On a envie de lui répondre de reprendre l’histoire de la liturgie catholique afin qu’il s’aperçoive que, dès le Vè siècle, la communion sur la langue est la norme donnée par Rome. Mais le modernisme n’en est plus à une ignorance près… Il argumentera plus loin avec la fameuse phrase de Saint Cyrille de Jérusalem qui, si on la prend en entier, révèle un rite bien bizarre et qui n’a du témoigner qu’au pire, d’un usage très local :

Le rite restauré (sic) est celui des Catéchèses de Jérusalem de 400, où les mains de l’homme sont présentées comme « un trône » pour accueillir la présence du Seigneur. De fait, les mains tendues par ces mendiants de Dieu donnent à lire toute une vie qui s’offre à la rencontre de son Dieu. Déposer l’hostie dans la main calleuse du travailleur ou celle de l’écolier  dont le feutre coloré n’est pas complètement effacé, mais bien plus encore sur l’alliance des époux, est un geste fort, bien dans la logique de l’Incarnation.

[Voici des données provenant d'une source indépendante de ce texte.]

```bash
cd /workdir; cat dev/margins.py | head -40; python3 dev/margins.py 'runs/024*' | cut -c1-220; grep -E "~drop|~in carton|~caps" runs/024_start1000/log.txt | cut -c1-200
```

Mgr Schneider dira logiquement que nous plongeons en plein semi-arianisme eucharistique. Le plus grave est que cela provient d’une permission donnée par Rome en 1969 dans Memoriale Domini, s’intégrant dans le mouvement de désacralisation de la liturgie post-conciliaire et s’associant à la présentation de la messe comme repas et de la communion comme partage. On le voit donc bien, ce problème de forme est également un problème de fond, mais plus encore de foi ! Pour résoudre cette crise, Mgr Schneider propose une solution : le retour à une vraie révérence intérieure et extérieure envers le Saint-Sacrement est la condition nécessaire à un renouveau de l’Eglise.

Les plus grands réformateurs et les vrais évangélisateurs l’ont dit : le progrès spirituel de l’Eglise se mesure au respect et à la dévotion envers le sacrement de l’autel. (…) le Seigneur apportera à l’Eglise d’aujourd’hui les grâces particulières nécessaires au vrai renouveau appelé de leurs voeux par le bienheureux Jean XXIII et par les pères conciliaires seulement dans la mesure où il sera vénéré et aimé de façon visible, en particulier et surtout au moment de la Sainte Communion.

Il nous faut donc garder l’Espérance dans notre combat pour retrouver la dignité du Corps Eucharistique de Notre Seigneur Jésus-Christ.